Dalam situasi perang tarif, sebenarnya industri pertambangan kita tidak mengalami dampak langsung, oleh karena itu memiliki potensi untuk mendukung ekonomi negara. Pelaku bisnis memerlukan dukungan dan harus dihindarkan dari peningkatan royalti, demikian kata Hendra.
Sambil menggoyangkan rambutnya, Ketua Umum Forum Industri Nikel Indonesia (FINI), Alexander Barus, menyatakan bahwa usulan peningkatan tarif royalti untuk produk nikel harus dipertimbangkan dengan seksama. Terlebih lagi, nilai jual nikel sedang merosot drastis karena dampak dari ketegangan geopolitik serta persaingan perdagangan di antara Amerika Serikat dan Tionghoa.
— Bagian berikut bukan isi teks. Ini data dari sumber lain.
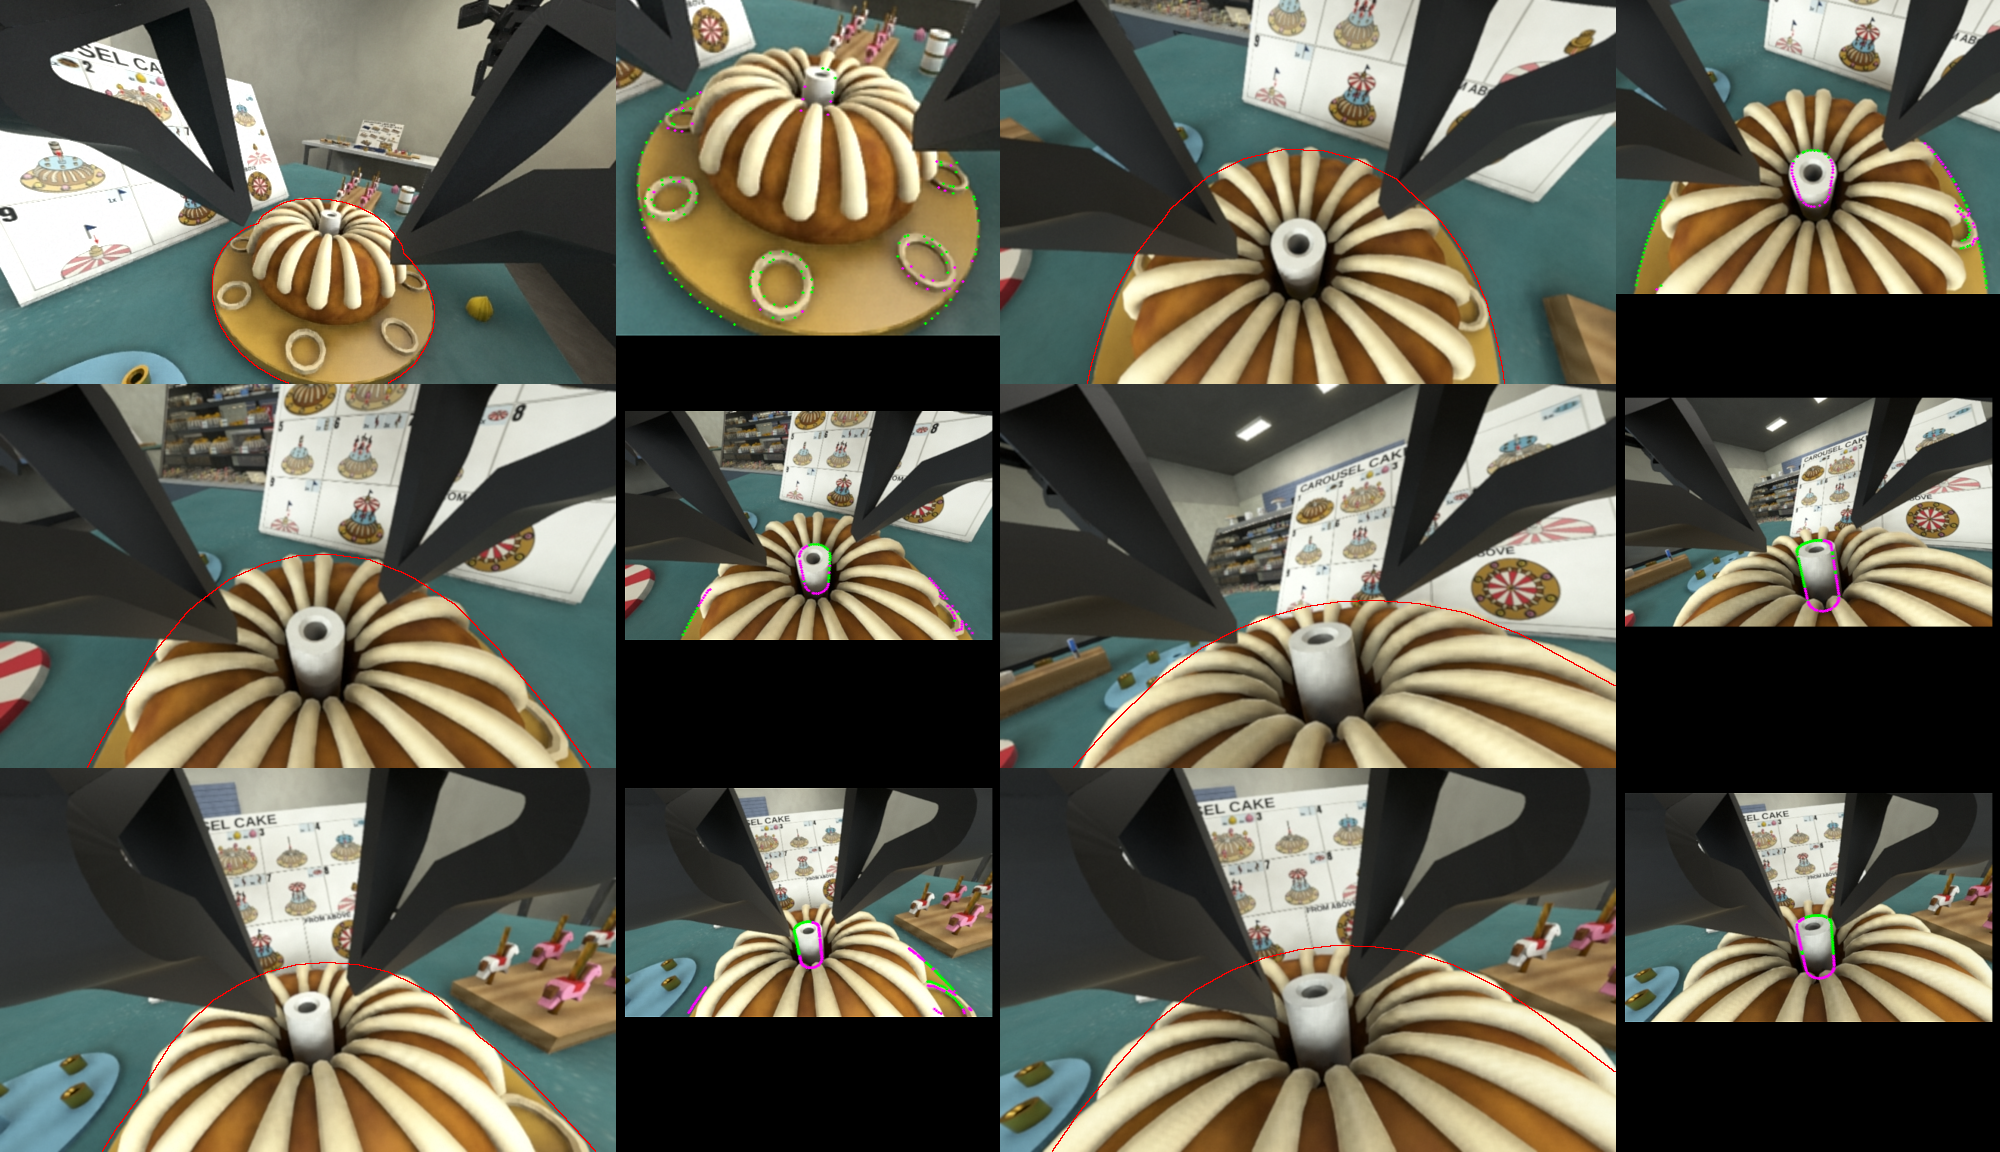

Dia menjelaskan bahwa harga nikel global telah mengalami penurunan yang signifikan yaitu 16% selama satu bulan terakhir dan 23% pada enam bulan belakangan ini, mencapai angka US$13.800 per ton. Ini adalah nilai terendahnya sejak tahun 2020.
Alexander mengatakan bahwa penurunan tersebut terjadi seiring dengan perlambatan perekonomian global serta adanya ketegangan geopolitik, seperti perang dagang antara Amerika Serikat dan Tiongkok, yang turut mempengaruhi permintaan nikel di tingkat internasional.
Di waktu yang bersamaan, sektor nikel terpengaruh oleh peningkatan beban produksinya akibat regulasi dalam negeri seperti keluarnya ketentuan untuk meningkatkan upah minimum regional (UMR), implementasi B40, penyimpanan devisa hasil ekspor (DHE), serta adanya tarif pajak minimal global yang akan diberlakukan pada tahun 2025.
Maka dari itu, ia menganggap bahwa menyetel ulang tarif royalti nikel pada momen ini tidaklah sesuai.
“Kebijakan fiskal seperti peningkatan tarif royalti perlu disesuaikan dengan memperhatikan situasi pasar saat ini yang sedang menghadapi perlambatan harga sehingga tidak memberatkan para pemain industri dalam usaha untuk mendukung kelangsungan proses pengolahan nikel nasional,” kata Alexander lewat pernyataan resmi pada hari Sabtu (12/4/2025).